Keynesyen teorisi kapitalizmi kurtaramamıştı, dönemsel ve uzun dalga krizleri devam ediyordu; 1878, Büyük Buhran (1929), Kara Pazartesi (1987), Asya Mali Krizi (1997), Dünya Gıda Krizi (2007), Küresel Ekonomik Kriz (2008-2012)
Bu kez 1970 yıllarda Milton Friedman New liberalizmi çıkıverdi kapitalizmi kurtarmak üzere.
Friedman Keynesyen teorisinin aksine devletin ekonomiye müdahalesine karşıydı, herşey özelleştirilmeliydi, devlet düzeni korumak için jandarma ya da polis görevini üstlenmeliydi. Piyasa sorunları çözerdi.

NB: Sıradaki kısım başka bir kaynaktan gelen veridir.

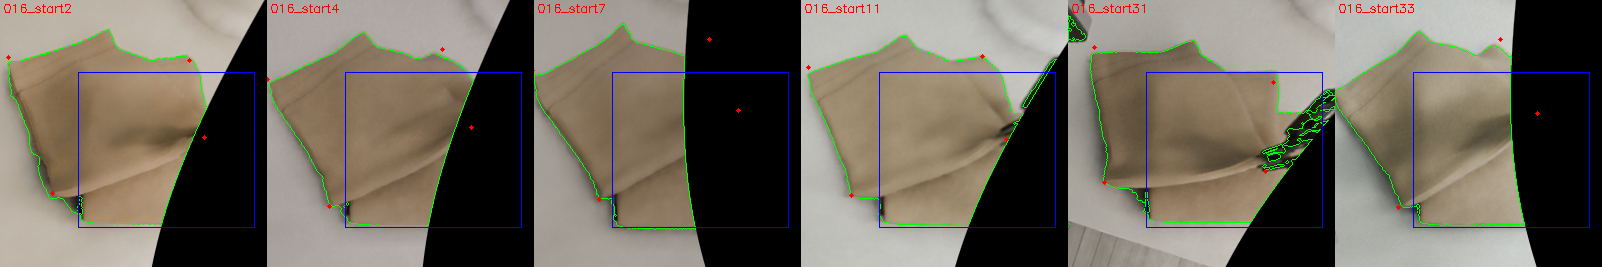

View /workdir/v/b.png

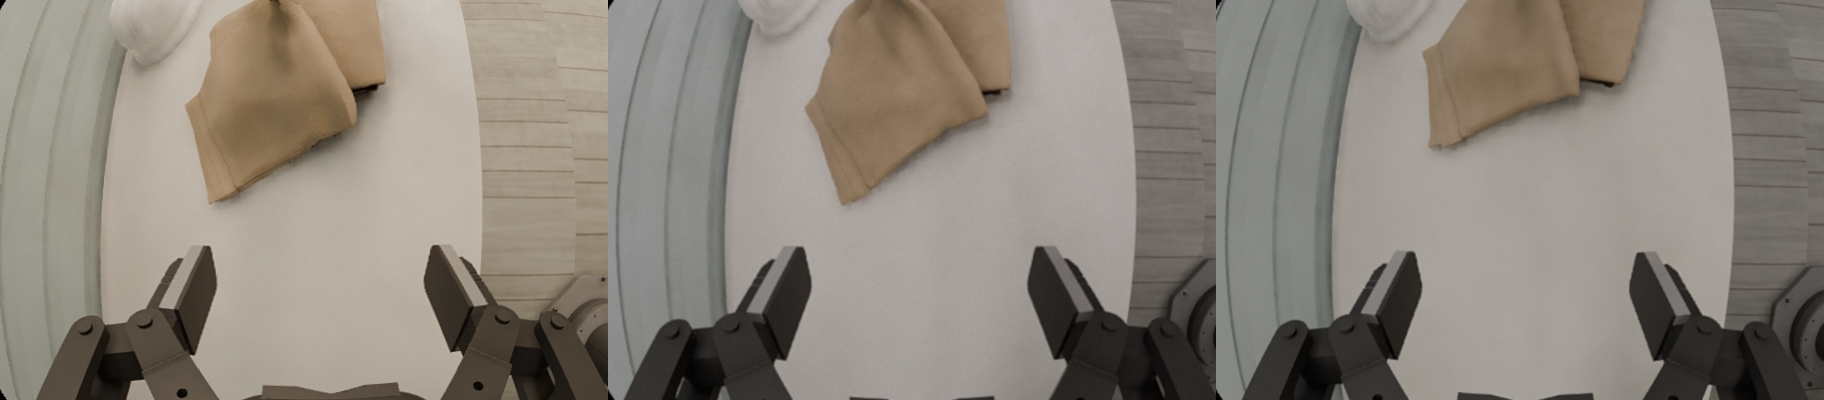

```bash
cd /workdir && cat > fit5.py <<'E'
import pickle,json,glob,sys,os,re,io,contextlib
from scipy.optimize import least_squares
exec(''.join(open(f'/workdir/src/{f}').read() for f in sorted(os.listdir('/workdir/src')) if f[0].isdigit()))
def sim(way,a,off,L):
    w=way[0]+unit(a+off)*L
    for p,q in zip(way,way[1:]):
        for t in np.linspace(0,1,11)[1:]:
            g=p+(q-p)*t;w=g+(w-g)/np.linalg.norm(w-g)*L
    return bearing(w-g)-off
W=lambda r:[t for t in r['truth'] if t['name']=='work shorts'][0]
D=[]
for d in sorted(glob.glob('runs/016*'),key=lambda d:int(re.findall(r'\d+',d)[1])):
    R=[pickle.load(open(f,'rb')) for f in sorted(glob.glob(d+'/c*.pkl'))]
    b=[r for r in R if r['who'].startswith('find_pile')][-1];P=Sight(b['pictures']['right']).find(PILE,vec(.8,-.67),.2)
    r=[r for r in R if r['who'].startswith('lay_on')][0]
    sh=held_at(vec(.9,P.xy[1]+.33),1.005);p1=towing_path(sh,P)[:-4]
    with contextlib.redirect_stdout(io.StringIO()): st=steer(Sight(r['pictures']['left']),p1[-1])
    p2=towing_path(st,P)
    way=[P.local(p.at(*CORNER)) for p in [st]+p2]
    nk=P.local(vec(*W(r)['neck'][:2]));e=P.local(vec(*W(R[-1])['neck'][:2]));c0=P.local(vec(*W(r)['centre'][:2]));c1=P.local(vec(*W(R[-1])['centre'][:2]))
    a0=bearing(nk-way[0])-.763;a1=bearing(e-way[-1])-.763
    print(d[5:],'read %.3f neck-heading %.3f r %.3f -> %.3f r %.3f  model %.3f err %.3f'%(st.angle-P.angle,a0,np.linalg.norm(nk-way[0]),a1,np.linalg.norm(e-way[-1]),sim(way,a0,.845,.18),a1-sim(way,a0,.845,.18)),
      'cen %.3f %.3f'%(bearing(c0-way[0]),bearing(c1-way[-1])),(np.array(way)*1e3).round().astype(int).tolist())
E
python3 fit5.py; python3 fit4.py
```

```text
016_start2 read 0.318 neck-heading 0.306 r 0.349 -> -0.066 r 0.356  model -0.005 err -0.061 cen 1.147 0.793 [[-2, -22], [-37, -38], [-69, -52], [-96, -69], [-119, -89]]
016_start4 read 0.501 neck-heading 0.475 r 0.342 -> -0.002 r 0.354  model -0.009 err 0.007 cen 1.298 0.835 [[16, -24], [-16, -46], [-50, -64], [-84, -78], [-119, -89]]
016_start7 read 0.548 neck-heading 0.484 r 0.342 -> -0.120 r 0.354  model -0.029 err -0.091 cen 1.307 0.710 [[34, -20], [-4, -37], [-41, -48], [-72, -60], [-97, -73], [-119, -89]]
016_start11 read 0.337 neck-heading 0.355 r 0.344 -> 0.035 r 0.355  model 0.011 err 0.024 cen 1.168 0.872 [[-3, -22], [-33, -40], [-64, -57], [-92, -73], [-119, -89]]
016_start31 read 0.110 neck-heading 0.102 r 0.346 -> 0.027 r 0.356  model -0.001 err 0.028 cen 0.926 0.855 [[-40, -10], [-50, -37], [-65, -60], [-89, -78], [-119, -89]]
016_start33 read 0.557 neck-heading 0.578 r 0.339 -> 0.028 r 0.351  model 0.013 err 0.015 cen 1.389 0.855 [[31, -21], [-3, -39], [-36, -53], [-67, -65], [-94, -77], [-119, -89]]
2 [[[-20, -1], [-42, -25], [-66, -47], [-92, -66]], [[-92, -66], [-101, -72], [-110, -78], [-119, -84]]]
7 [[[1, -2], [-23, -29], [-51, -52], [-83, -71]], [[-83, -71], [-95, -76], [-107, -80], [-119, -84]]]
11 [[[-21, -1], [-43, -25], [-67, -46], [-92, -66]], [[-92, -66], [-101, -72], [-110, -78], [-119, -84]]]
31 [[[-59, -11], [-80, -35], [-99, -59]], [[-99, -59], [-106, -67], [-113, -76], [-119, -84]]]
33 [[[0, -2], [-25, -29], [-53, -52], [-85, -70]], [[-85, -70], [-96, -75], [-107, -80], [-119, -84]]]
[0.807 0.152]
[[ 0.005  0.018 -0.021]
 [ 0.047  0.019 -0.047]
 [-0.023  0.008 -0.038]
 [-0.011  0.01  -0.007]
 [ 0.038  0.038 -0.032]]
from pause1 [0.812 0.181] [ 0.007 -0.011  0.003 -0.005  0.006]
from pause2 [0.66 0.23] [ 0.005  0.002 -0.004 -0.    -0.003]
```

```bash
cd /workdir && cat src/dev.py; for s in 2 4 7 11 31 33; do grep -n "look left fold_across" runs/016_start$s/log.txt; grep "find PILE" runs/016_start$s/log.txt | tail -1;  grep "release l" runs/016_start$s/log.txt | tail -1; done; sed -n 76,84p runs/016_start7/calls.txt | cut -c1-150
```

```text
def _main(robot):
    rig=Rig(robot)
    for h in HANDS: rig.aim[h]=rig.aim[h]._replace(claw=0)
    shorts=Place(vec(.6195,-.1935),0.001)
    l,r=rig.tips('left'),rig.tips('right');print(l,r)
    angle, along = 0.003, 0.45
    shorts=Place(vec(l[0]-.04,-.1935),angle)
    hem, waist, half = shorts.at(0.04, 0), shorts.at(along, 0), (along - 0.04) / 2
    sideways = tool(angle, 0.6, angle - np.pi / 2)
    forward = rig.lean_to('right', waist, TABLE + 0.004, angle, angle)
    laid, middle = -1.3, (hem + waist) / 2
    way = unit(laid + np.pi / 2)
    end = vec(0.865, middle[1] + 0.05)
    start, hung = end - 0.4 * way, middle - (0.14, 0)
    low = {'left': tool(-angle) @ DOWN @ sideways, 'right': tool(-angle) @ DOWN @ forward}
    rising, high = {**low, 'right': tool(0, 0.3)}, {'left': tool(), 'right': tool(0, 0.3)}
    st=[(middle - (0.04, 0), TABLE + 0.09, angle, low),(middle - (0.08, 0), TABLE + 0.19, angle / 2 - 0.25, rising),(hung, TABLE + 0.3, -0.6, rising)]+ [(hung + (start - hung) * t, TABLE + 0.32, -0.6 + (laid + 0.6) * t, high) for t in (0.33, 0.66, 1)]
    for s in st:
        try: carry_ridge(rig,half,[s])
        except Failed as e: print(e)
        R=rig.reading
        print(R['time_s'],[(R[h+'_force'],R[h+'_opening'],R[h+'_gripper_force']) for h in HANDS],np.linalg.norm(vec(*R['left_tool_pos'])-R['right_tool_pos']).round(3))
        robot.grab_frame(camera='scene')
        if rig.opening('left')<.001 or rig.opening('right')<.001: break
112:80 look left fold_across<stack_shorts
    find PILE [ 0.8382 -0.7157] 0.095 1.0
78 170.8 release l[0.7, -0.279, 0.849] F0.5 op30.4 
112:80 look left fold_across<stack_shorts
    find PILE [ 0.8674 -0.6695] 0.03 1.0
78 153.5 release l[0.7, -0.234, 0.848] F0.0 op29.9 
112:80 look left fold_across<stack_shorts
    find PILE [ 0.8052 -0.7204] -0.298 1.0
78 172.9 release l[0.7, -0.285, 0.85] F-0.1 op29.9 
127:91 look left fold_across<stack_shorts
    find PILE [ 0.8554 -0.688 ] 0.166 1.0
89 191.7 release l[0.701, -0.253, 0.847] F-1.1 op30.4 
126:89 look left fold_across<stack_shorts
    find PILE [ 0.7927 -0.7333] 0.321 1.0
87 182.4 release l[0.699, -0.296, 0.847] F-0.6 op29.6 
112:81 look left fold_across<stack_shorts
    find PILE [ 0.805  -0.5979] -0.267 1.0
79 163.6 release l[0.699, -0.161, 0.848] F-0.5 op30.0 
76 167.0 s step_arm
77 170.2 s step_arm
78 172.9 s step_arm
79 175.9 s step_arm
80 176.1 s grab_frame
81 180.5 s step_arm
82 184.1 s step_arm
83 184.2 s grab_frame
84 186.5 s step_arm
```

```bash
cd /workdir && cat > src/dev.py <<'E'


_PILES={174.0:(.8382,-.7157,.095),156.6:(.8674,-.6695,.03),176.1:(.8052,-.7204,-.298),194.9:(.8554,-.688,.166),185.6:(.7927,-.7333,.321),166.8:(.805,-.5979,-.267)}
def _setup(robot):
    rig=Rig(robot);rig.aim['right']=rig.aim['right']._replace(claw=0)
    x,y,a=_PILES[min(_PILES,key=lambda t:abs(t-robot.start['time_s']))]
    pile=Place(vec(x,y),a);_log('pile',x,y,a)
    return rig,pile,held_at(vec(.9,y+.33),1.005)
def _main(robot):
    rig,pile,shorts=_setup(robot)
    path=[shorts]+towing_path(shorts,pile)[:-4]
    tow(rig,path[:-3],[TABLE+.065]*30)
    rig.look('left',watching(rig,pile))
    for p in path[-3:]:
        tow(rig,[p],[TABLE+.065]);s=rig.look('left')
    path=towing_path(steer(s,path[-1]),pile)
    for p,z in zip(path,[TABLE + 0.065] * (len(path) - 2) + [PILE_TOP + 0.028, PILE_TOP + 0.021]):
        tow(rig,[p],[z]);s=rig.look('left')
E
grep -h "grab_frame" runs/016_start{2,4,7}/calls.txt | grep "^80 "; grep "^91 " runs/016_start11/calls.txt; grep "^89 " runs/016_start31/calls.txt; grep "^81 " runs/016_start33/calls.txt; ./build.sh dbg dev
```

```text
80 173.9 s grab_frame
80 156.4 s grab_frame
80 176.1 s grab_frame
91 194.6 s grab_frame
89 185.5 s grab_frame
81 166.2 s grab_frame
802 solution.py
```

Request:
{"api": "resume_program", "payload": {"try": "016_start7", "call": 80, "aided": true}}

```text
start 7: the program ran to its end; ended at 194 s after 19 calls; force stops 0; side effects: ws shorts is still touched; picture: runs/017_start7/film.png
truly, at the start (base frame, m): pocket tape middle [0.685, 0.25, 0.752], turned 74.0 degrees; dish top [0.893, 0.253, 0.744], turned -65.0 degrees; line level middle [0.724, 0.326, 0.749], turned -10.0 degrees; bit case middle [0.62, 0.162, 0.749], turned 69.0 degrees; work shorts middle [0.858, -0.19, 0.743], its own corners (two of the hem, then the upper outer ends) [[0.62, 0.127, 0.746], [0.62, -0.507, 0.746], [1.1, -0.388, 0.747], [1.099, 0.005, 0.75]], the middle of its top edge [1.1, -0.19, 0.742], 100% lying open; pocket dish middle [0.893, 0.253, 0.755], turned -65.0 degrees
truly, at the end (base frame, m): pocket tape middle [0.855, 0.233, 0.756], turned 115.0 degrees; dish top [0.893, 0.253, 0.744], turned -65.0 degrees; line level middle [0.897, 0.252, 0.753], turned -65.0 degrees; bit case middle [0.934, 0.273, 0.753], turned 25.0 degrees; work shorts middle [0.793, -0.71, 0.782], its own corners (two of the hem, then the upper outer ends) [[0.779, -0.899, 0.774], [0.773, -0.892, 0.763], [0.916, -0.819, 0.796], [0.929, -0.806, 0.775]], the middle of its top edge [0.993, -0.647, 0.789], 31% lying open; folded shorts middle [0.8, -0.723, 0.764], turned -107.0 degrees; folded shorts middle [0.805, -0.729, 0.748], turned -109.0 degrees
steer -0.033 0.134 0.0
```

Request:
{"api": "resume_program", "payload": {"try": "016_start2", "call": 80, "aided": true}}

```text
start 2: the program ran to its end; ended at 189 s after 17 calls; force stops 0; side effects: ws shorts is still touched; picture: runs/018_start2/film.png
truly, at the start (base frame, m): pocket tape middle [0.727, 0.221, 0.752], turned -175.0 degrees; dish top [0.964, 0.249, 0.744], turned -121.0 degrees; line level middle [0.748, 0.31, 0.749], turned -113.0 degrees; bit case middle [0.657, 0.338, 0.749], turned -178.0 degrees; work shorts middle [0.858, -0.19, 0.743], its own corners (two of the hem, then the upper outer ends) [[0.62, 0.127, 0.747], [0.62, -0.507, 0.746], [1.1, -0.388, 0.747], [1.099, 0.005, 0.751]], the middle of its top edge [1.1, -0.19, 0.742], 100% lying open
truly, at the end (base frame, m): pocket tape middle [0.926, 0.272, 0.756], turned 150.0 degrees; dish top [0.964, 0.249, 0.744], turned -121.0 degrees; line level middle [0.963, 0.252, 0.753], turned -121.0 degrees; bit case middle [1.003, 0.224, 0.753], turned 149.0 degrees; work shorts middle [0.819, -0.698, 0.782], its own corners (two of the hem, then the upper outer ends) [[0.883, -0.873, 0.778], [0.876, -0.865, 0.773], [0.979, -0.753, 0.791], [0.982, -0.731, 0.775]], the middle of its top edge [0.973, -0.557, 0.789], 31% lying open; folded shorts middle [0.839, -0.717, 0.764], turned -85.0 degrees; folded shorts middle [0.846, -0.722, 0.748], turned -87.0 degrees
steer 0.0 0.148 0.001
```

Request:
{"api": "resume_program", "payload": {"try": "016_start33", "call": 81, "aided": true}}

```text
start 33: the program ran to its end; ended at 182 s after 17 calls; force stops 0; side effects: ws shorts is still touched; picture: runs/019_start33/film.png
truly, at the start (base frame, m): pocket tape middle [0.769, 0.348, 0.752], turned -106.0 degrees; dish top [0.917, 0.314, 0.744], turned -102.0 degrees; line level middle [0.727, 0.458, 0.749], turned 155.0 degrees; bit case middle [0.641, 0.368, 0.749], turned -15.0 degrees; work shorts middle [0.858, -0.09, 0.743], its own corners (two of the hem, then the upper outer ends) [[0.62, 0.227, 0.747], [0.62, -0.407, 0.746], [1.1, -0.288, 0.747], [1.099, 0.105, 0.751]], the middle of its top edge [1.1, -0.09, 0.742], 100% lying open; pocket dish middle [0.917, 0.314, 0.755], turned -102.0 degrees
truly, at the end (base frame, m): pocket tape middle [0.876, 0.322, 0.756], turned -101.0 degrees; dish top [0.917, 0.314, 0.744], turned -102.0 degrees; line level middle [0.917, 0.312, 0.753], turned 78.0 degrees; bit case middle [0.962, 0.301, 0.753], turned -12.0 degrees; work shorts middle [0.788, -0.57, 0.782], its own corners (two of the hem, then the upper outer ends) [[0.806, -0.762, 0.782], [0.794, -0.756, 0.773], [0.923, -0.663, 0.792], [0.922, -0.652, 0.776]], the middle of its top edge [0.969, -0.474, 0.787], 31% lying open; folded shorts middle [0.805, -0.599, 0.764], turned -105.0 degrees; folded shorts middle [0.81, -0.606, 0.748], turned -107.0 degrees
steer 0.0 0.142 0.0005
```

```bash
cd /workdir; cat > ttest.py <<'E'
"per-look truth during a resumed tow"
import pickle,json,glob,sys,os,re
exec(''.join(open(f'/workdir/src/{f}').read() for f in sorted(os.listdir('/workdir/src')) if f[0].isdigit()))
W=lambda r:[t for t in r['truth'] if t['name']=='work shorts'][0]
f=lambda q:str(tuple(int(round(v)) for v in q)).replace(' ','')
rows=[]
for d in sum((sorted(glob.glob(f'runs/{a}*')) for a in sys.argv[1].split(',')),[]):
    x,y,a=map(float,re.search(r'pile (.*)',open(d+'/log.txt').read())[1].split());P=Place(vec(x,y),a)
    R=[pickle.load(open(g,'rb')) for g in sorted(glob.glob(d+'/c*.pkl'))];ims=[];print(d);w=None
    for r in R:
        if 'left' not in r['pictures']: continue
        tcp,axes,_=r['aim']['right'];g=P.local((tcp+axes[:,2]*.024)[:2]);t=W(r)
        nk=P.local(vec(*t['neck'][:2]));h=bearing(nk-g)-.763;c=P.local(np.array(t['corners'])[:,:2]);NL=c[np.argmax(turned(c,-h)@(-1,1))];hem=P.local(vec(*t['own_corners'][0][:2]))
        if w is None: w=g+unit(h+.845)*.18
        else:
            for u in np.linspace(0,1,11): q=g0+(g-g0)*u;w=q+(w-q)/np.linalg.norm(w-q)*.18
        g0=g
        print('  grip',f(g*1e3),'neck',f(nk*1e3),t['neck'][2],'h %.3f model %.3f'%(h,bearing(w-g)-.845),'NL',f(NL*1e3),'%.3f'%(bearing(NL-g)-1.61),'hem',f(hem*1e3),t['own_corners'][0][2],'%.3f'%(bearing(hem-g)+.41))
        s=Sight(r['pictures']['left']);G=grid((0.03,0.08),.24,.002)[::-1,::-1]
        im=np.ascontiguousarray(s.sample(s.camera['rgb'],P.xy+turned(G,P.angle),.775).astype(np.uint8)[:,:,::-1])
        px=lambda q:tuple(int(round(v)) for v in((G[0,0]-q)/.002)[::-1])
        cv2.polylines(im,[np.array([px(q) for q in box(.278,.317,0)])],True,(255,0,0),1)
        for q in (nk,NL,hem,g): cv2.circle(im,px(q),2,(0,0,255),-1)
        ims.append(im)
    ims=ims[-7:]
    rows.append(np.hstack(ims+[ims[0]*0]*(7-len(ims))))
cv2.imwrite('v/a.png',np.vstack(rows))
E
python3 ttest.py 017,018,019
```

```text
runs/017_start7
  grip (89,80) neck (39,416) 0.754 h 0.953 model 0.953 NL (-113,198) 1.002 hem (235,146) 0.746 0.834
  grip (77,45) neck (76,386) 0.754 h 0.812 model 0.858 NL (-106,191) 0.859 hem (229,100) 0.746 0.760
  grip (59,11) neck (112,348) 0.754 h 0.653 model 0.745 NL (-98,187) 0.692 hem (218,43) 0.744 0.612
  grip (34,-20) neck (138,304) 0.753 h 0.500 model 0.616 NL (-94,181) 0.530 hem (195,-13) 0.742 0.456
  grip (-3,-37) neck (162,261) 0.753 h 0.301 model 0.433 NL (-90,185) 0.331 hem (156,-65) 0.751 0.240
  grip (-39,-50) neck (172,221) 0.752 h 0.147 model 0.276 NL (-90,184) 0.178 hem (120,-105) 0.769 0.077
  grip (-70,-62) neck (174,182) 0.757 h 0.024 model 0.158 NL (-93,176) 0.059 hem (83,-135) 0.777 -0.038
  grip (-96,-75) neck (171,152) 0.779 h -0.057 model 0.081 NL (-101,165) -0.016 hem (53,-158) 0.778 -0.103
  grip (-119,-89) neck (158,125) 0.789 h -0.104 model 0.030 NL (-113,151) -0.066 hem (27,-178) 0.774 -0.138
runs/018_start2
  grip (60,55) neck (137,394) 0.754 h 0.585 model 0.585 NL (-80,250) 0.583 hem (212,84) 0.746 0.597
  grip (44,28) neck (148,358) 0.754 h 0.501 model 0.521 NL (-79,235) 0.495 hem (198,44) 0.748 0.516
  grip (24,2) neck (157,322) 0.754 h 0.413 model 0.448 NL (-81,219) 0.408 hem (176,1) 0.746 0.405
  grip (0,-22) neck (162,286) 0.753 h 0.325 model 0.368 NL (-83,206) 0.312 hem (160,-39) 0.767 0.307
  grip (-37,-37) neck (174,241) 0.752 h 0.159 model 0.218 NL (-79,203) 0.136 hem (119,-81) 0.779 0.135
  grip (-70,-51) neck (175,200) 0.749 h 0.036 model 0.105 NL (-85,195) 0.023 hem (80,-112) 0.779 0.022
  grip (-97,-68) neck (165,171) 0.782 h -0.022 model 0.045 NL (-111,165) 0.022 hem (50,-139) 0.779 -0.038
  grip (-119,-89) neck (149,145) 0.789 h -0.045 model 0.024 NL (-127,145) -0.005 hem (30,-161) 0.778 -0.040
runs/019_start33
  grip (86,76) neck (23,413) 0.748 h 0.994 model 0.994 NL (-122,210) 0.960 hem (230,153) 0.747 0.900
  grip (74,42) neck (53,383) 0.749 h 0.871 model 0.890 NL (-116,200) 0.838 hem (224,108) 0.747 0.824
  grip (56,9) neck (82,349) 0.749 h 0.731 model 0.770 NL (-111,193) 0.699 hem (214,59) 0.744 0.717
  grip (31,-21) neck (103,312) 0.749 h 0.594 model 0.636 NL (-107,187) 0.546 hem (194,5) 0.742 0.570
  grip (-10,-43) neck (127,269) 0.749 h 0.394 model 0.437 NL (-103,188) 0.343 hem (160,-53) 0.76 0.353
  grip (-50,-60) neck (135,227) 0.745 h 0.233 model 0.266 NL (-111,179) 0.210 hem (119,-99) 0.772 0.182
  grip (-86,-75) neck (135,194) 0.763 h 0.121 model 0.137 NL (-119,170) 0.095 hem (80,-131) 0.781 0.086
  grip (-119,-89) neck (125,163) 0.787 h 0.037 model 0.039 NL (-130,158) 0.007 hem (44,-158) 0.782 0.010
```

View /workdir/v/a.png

Bugünler devam eden adı konmamış derin krizin sonu henüz bilinmiyor. Kimilerine göre kapitalizmin sonu geldi artık, kapitalizm dönüşü olmayan bir çöküşte..
Kapitalizmin derin bir krizde olduğu yadsınamaz, tartışma konusu mevcut derin krizin kapitalizmin sonu olup olmadığıdır.
Kapitalizmin çöküş sorununu tartışırken Kondratyev’in uzun dalga teorisinden söz etmek durumundayız.
Uzun Dalga Teorisi
Nikolay D Kondratyev, 18.Yüzyıl ile 1920 arasında 45-60 yılı kapsayan üç uzun dalganın yaşandığını ileri sürmüştür.
Ortalama 40-50 yılı kapsayan uzun dalganın ilk aşamasında üretim, verimlilik ve ortalama kar oranları yüksek seviyelerde seyrediyor. İkinci aşamada üretim, verimlilik ve ortalama kar oranları düşük seviyelerde gerçekleşiyordu. Özetle birinci dalgada ekonomi genişliyor, ikinci aşamada daralıyordu.
Kondratyev Kapitalizmin tarih sahnesine çıktığı XVIII. Yüzyıl ile 1920 arasında İngiltere, Fransa, ABD ve Almanya ekonomileri üzerinde yaptığı çalışmalar sonucunda Konjonktürün Uzun Dalgaları Teorisi adlı eserini yazmıştır.
1923 yılında Troçki Kapitalist Gelişme Eğrisi başlığını taşıyan makalesinde uzun dalgaların sadece içsel faktörler ve belirleyicilikleri ile açıklanamayacağını öne sürmüş ve Kondratyev’i eleştirmiştir.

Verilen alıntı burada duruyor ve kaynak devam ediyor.